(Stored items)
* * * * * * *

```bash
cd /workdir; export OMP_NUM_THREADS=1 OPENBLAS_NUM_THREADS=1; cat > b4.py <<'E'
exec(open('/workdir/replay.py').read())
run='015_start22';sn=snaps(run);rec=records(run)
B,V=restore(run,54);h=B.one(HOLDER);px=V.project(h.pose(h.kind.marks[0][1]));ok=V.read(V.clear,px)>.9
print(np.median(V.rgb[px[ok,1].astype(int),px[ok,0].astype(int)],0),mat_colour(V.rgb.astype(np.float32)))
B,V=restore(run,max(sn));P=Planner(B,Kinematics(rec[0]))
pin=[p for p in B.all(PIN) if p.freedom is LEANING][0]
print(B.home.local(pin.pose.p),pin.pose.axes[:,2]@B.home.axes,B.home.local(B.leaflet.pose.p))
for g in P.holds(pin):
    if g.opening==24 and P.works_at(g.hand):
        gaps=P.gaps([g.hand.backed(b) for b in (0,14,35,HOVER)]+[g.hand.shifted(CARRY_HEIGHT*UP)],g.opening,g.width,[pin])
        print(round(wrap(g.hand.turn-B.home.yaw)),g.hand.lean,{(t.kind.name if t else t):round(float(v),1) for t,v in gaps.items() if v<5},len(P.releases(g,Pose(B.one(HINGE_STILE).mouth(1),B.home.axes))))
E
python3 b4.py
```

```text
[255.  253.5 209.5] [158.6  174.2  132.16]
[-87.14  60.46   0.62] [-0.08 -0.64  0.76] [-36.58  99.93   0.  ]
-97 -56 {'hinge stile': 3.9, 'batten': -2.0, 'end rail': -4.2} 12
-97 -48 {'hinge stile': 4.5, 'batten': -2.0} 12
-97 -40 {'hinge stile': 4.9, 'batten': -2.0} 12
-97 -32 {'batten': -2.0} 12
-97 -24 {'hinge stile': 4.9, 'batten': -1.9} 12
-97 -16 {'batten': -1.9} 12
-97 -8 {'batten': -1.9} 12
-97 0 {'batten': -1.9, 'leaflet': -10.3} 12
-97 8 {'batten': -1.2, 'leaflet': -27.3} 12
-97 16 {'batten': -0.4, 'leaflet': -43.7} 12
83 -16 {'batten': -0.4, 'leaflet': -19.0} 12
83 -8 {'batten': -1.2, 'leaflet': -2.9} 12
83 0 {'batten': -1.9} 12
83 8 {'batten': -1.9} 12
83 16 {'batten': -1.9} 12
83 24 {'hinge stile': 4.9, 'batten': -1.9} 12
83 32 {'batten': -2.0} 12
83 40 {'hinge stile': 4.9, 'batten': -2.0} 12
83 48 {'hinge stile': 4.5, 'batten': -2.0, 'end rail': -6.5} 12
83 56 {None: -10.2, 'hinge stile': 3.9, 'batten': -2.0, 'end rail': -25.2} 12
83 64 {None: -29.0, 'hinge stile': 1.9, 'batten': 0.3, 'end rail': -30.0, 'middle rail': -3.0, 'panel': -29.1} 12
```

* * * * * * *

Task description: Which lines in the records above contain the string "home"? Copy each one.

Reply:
print(B.home.local(pin.pose.p),pin.pose.axes[:,2]@B.home.axes,B.home.local(B.leaflet.pose.p))
        print(round(wrap(g.hand.turn-B.home.yaw)),g.hand.lean,{(t.kind.name if t else t):round(float(v),1) for t,v in gaps.items() if v<5},len(P.releases(g,Pose(B.one(HINGE_STILE).mouth(1),B.home.axes))))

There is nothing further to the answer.